Pea soup with chorizo and foam.
Piping hot shot of soup. It tasted pretty good, but the chorizo on top seemed like an after thought. Dip it or eat seperate? Small pieces of chorizo in the soup might be better, giving the soup some texture.
The menu consist of cold and warm dishes along with their signature and lobster dishes. Throughout the dinner there were some pet peeves (see each dish), but my biggest was the serving temperature. I like my food warm (unless it's hot summer day, a salad or steak tartare), and our food went from piping hot, to room temperature, to cold, to warm (and cold dessert). That definitely influenced my overal experience.
I have visited Het Bosch a couple of times when SVH Master chef Willem Pieter van Dreumel was still the head chef. He has now become the chef of King Willem-Alexander. Chef Heintzberger Marcel has taken over the kitchen after having worked under Van Dreumel at Het Bosch. It was great to see a familiar face as sommelier Danny van Houten has taken over the establishment from his father Danny van Houten. He used to be the first to greet me when I entered the door and he still is now.

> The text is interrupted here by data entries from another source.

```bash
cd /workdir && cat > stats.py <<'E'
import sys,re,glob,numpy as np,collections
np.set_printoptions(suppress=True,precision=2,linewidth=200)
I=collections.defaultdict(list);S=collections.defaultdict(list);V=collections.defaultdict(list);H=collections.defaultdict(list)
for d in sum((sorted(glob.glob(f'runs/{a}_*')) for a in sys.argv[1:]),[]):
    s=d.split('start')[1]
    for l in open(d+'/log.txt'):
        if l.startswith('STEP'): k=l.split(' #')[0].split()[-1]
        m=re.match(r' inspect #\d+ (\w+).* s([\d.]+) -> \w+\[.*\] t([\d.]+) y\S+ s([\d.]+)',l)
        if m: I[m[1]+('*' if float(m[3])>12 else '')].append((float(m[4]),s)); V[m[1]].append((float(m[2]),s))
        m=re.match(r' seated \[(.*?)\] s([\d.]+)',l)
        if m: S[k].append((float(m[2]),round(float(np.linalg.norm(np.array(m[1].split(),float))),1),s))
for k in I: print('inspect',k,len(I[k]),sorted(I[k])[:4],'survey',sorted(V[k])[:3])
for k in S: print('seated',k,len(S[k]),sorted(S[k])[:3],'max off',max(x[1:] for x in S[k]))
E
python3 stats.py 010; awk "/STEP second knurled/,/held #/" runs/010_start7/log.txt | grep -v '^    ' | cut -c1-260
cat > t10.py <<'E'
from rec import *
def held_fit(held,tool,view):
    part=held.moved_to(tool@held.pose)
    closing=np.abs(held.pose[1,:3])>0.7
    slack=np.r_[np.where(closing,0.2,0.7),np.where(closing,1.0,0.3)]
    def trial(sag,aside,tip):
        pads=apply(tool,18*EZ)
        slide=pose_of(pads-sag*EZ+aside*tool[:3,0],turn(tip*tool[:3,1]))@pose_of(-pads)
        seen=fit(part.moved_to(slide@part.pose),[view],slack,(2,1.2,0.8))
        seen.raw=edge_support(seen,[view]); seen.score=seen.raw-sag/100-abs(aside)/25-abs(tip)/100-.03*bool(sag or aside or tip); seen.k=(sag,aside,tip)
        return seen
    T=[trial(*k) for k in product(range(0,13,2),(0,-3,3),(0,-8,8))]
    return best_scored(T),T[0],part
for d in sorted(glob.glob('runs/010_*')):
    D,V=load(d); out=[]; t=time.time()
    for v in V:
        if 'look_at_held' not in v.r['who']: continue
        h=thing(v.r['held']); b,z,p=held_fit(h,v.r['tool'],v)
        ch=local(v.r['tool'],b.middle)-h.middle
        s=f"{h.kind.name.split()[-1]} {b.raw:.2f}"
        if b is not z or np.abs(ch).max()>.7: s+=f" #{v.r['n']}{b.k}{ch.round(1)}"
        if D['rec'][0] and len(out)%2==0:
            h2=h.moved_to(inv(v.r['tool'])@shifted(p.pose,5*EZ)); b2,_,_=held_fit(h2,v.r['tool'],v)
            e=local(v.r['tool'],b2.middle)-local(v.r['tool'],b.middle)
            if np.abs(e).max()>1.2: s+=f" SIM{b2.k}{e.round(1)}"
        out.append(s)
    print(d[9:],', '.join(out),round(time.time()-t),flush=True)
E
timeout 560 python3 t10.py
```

Het Bosch is located close to the VUmc and the Zuidas, at the waterfront of De Nieuwe Meer. The view is beautiful and buzzing during the summer with many boats on the lake and at the docks. They have a terras at the front, private dining/meeting room and a private serre next to dock outside. The seating inside are comfortable and luxurious (yes I hate bad metal or wooden chair, it just screams get out) and the big windows overlooks the lake. Enjoy the sunset and scenery while comfortably dining.